In the recent years, the construction industry has seen a growing appeal for energy efficient houses, and for good reason too. While maintaining the ecological balance on the only planet that can support life is the main reason for choosing an energy efficient home, financial savings is certainly another.
We'll take a good look at the important elements that make these houses so special. But first, let’s go back to the basics.
An energy efficient house is one that uses green energy while reducing dependence on non-renewable energy sources. With their careful planning and design, these houses minimise the wastage of energy, and cut down on the emission of greenhouse gas.
Not only does this contribute to healthier living conditions, but you also end up saving a ton on energy bills.
Sound too good to be true? It isn't. It just takes some careful design consideration.
The end goal for any energy efficient house is to minimise its environmental footprint and implement the best energy-saving practices. For this reason, adopting a generic floor plan is simply not good enough.
That’s because it might not take elements like natural light, climate, and location considerations into account. An energy-efficient home needs to overcome these constraints.
One of the simplest and most effective components of an energy-efficient home is how well insulated they are. Not only do these houses keep the heat out in summer, but they also seal the heat in winter, so that you are comfortable throughout the year.
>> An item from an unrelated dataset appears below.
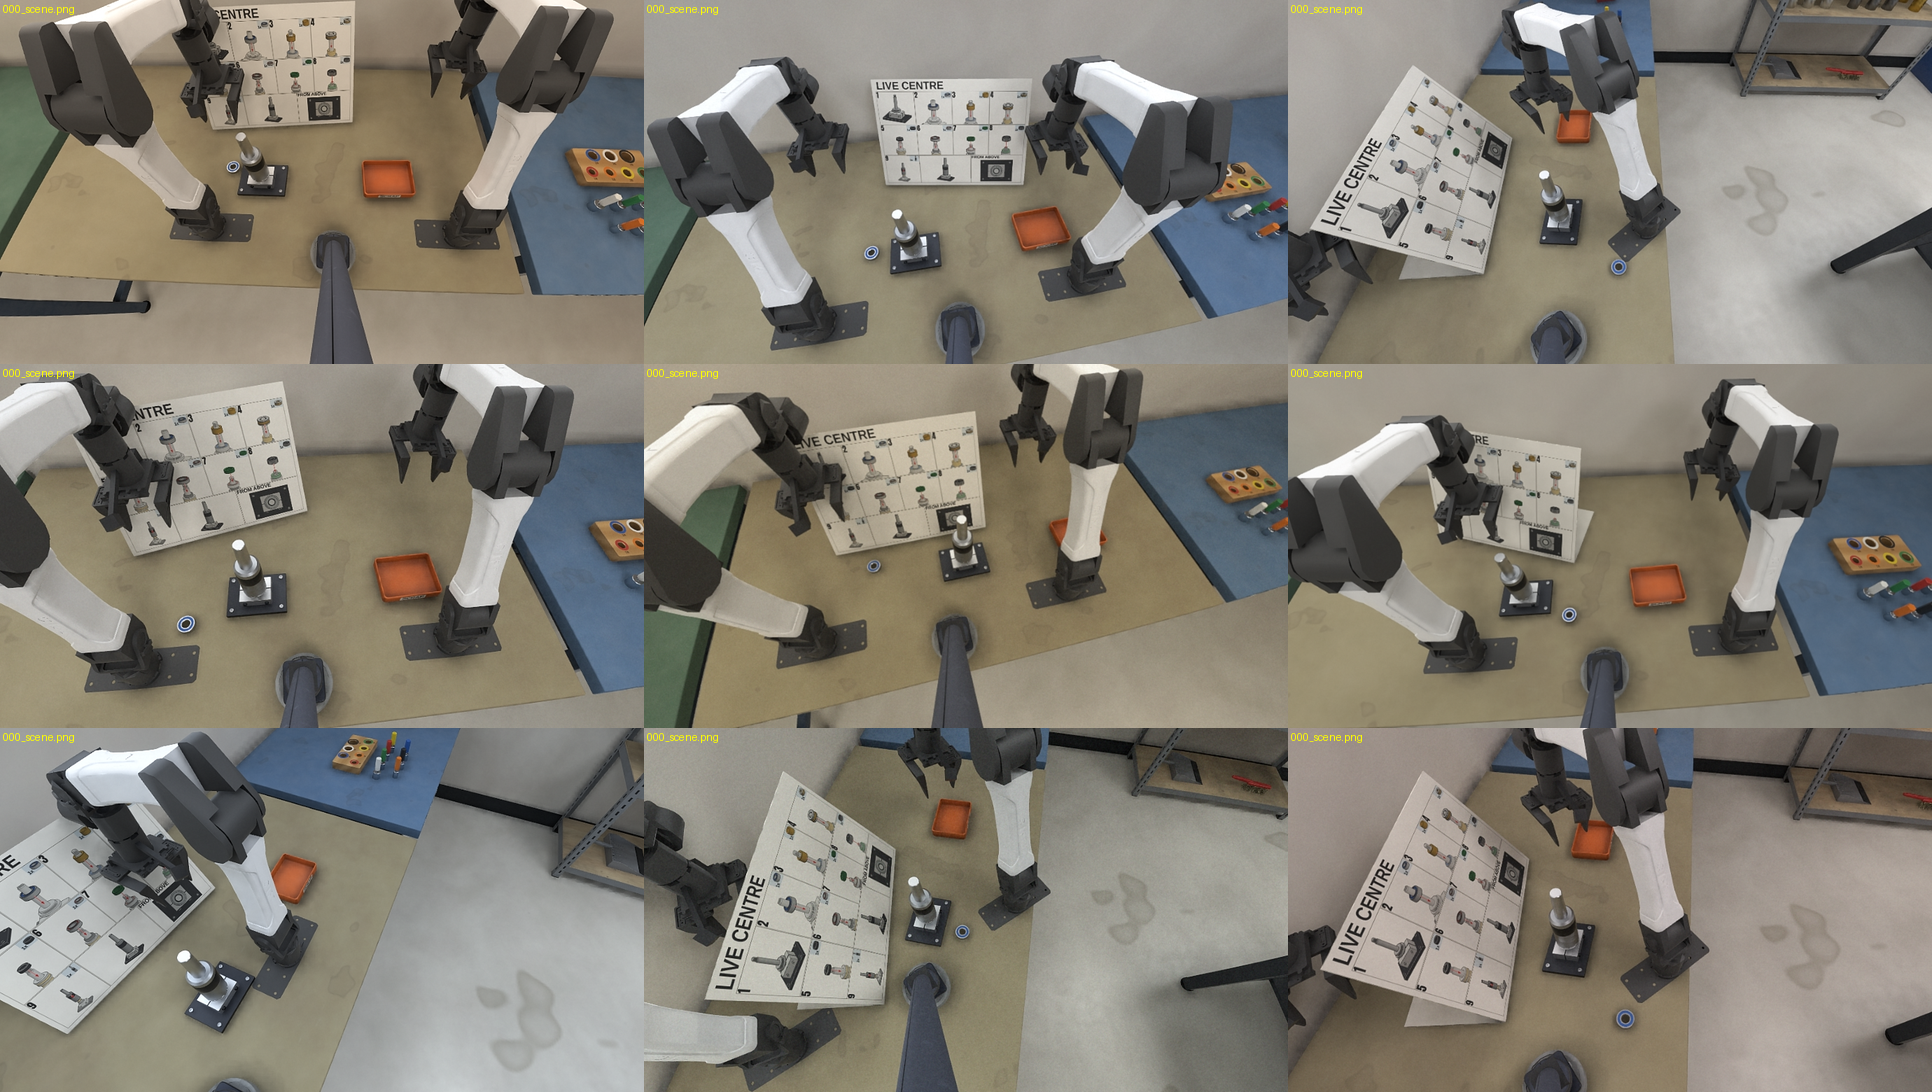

In addition to insulation within your roof, walls and floors, elements that affect how well insulated a home is include window location and size, zoning inside the house, and effective sealing.
The ideal home, in this context, maintains balanced temperatures, keeps the humidity levels low, and has good air quality. This will help control artificial cooling and heating devices, as well as increase the resale value of a house.
Windows and doors alone can impact energy usage by about 40 percent. When top quality, energy efficient products are installed correctly, this number can jump upwards of 80 percent.
Energy sources like solar panels play a critical role in reducing the dependency on non-renewable sources and staying resource efficient. These panels use the sun’s light to create energy that can be used by many household appliances.
It is worth noting that even when the initial costs are high, this is an investment that will pay for itself in years to come.
While these terms are often used interchangeably, energy efficiency is essentially trying to get the same job done with the help of less energy. In houses that make use of sustainable architecture, energy efficiency comes down to matching the energy system with the particular site and the building being built on it.
This is usually done by customising plans related to:
Environmental sustainability, on the other hand, is about meeting our current needs without robbing future generations of their right to resources on the planet. This is long-term planning and it includes working on everyday aspects of living like using:
The ideal home finds a balance between both these concepts. Architects that know how to design an energy efficient house are well versed in keeping design concerns in mind both before and during construction.
Eventually, you're left with a home that accommodates for your wants and desired way of living, while practicing sustainability and operating efficiently.
More Australian homeowners and renters are choosing to go green as a matter of social responsibility and worldwide, there is a clarion call for companies to be more eco-friendly. Even sporting teams are supporting sustainability initiatives and laws are being modified to bring this into the mainstream.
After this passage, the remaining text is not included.